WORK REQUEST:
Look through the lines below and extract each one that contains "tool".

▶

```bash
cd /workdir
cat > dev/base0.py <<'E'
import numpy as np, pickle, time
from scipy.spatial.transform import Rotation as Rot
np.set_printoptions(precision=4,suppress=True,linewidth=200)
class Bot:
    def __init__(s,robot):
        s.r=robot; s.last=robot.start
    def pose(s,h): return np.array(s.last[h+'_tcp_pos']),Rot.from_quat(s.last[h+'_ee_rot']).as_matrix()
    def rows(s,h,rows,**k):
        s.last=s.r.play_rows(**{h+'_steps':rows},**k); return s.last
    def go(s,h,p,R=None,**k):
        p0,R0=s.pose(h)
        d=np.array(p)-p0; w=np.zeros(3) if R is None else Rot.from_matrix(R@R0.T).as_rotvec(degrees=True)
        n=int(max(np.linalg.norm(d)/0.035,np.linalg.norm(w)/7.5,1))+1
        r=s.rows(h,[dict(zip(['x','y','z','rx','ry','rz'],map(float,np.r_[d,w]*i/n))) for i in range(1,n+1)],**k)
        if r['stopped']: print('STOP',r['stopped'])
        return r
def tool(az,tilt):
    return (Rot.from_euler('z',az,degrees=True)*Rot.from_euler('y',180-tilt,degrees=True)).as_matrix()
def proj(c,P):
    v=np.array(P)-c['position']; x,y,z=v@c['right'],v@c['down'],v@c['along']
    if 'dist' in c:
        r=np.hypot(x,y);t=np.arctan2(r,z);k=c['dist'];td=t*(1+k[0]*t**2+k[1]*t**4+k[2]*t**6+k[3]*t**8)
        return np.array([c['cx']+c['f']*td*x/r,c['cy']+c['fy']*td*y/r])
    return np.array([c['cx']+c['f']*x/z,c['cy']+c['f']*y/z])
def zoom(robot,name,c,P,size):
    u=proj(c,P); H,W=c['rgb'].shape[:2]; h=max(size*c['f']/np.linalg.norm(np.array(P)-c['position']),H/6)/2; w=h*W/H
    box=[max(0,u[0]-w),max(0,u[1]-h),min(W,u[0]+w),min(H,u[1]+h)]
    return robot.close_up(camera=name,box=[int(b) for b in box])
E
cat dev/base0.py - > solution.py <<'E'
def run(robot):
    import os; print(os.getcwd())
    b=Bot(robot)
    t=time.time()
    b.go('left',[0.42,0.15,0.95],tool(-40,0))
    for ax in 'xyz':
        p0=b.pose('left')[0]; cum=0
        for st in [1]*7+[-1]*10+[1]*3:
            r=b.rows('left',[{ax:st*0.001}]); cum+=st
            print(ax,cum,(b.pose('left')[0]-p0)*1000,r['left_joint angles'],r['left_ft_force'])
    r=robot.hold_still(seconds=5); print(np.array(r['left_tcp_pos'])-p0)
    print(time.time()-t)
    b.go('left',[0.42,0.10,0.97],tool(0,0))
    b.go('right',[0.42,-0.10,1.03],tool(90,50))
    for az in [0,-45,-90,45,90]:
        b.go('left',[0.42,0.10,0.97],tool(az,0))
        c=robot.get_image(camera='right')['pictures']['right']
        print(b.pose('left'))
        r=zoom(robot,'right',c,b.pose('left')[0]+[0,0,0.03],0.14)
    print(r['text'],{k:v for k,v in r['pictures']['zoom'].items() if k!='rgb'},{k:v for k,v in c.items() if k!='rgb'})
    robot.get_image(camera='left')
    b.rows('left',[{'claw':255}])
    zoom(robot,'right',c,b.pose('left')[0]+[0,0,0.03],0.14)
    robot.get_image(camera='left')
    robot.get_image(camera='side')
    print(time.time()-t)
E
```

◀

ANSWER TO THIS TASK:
def tool(az,tilt):
    b.go('left',[0.42,0.15,0.95],tool(-40,0))
    b.go('left',[0.42,0.10,0.97],tool(0,0))
    b.go('right',[0.42,-0.10,1.03],tool(90,50))
        b.go('left',[0.42,0.10,0.97],tool(az,0))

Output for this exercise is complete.